Roivant’s Brepocitinib Delivers Δ21.6 CSAMI-A Boost; Q3 Loss Narrows to $0.24
Roivant’s brepocitinib 45 mg achieved a 22.3-point mean improvement in CSAMI-A at Week 16 versus 0.7 for placebo (Δ21.6; P<0.0001), prompting a planned Phase 3 start in 2026 and an NDA filing in dermatomyositis. The company reported a Q3 loss of $0.24 per share versus a $0.27 expected loss and held $4.5 billion in cash and equivalents.
1. Positive Phase 2 CS Results
The BEACON trial randomized 31 cutaneous sarcoidosis patients to brepocitinib 45 mg, 15 mg or placebo over 16 weeks.

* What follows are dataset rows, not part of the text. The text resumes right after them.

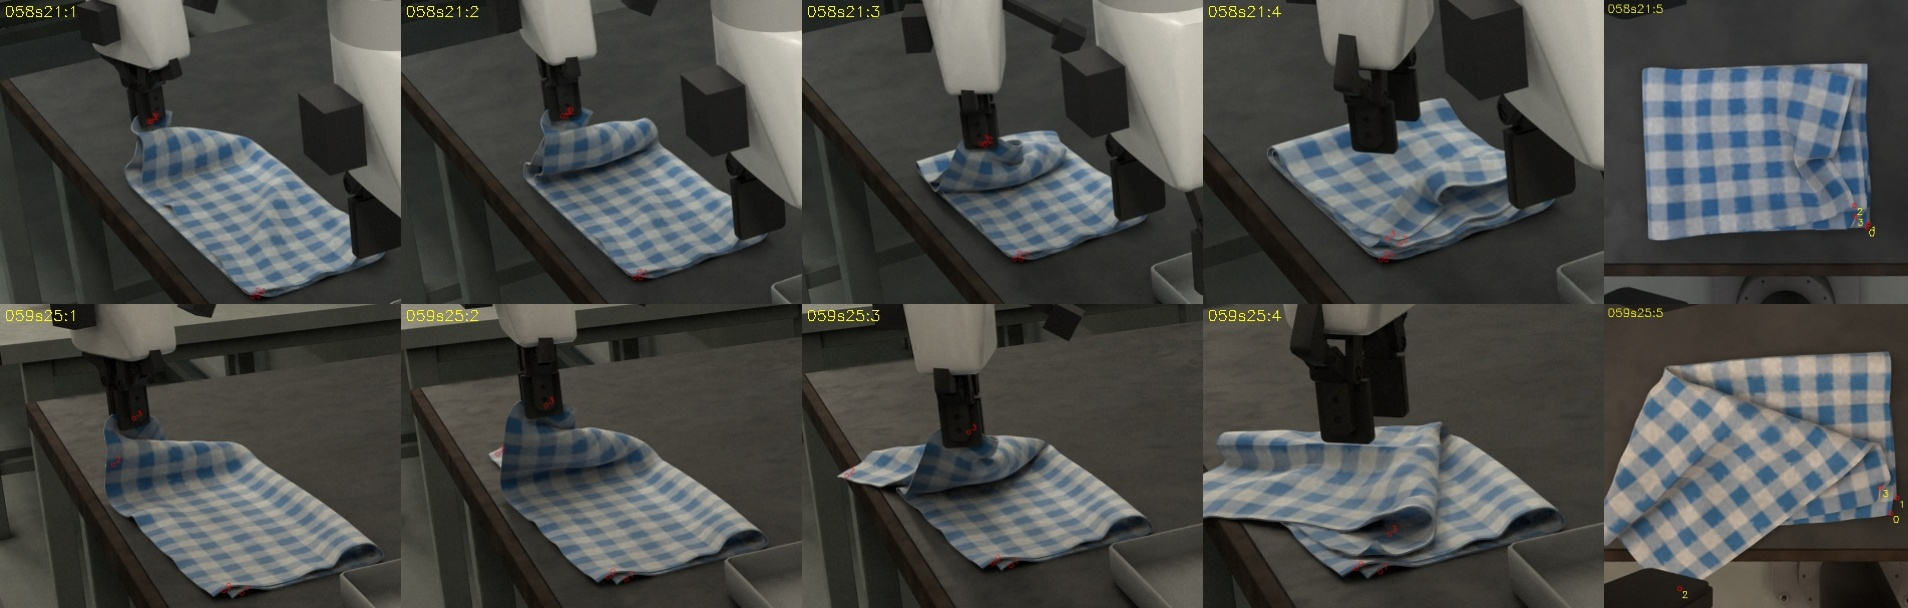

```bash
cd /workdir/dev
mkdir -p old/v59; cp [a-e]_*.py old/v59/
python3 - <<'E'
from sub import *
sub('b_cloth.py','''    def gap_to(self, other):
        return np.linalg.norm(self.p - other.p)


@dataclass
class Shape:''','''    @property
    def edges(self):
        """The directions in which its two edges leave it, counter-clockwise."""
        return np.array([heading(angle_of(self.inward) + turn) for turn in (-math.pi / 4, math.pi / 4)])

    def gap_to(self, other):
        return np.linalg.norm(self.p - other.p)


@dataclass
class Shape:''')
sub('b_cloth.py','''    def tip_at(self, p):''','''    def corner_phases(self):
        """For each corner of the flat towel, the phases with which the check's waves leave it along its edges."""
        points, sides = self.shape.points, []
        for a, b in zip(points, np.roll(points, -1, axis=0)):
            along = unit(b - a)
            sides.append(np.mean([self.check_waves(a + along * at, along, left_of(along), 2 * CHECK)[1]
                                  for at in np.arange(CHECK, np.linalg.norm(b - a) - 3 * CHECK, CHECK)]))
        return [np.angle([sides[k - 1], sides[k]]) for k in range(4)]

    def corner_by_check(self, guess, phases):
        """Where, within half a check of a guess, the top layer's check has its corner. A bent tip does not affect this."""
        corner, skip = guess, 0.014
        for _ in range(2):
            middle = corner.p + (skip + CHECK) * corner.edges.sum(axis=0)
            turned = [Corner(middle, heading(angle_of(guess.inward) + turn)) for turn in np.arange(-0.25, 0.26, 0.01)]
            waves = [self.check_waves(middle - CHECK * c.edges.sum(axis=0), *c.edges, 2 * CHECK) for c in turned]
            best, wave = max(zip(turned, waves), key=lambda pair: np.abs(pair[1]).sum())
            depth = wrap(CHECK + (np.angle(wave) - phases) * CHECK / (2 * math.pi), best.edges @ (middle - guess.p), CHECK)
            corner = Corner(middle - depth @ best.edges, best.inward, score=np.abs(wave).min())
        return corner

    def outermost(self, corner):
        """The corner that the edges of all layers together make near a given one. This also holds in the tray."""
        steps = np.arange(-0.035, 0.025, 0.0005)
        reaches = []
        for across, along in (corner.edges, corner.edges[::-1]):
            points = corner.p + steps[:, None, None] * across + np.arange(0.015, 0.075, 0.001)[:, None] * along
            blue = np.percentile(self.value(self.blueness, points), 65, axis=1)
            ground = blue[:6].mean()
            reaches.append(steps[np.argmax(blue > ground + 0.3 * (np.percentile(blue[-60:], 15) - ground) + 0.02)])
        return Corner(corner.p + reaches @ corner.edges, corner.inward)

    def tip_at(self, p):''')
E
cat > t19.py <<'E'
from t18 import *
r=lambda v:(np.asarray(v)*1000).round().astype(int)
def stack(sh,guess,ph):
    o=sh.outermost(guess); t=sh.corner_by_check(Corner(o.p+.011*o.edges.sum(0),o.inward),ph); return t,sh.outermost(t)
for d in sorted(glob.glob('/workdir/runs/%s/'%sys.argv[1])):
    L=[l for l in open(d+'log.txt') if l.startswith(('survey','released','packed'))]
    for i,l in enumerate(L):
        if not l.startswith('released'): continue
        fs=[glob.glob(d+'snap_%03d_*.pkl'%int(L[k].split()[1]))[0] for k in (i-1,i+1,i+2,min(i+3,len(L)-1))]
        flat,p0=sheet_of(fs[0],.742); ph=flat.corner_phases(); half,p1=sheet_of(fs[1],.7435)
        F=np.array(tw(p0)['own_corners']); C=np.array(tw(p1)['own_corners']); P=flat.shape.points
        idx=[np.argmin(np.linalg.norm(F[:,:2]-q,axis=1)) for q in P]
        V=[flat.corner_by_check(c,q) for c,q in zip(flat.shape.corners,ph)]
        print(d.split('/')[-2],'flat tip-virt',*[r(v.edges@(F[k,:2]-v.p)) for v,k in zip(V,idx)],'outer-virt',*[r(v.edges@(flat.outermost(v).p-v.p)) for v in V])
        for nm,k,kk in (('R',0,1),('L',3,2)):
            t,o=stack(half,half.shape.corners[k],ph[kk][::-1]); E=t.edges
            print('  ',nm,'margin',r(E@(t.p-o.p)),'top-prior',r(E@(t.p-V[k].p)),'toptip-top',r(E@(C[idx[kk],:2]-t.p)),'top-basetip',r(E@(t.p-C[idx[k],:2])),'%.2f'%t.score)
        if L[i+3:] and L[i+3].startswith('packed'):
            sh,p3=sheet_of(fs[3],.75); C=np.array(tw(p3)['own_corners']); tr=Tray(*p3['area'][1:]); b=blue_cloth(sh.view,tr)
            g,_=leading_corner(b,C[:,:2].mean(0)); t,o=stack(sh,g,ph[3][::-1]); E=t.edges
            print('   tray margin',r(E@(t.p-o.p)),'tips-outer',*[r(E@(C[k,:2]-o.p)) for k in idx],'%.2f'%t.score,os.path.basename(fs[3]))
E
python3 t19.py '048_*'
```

Brepocitinib 45 mg patients achieved a 22.3-point mean CSAMI-A improvement versus 0.7 for placebo (Δ21.6; P<0.0001) with 100% meeting ≥10-point reduction and 62% reaching functional remission (CSAMI-A<5).
2. Pipeline Progress and Regulatory Plans
Following FDA engagement, Roivant will advance brepocitinib in CS into a pivotal Phase 3 program in 2026. An NDA for dermatomyositis has been submitted, and Phase 3 readouts for non-infectious uveitis plus Phase 2 topline data for other indications are expected in H2 2026.
3. Q3 Financial Results and Cash Position
Roivant reported a GAAP loss of $0.24 per share for the quarter ended December 31, 2025, versus a $0.27 per-share loss consensus. The company held $4.5 billion in cash, cash equivalents and marketable securities, supporting its cash runway into profitability.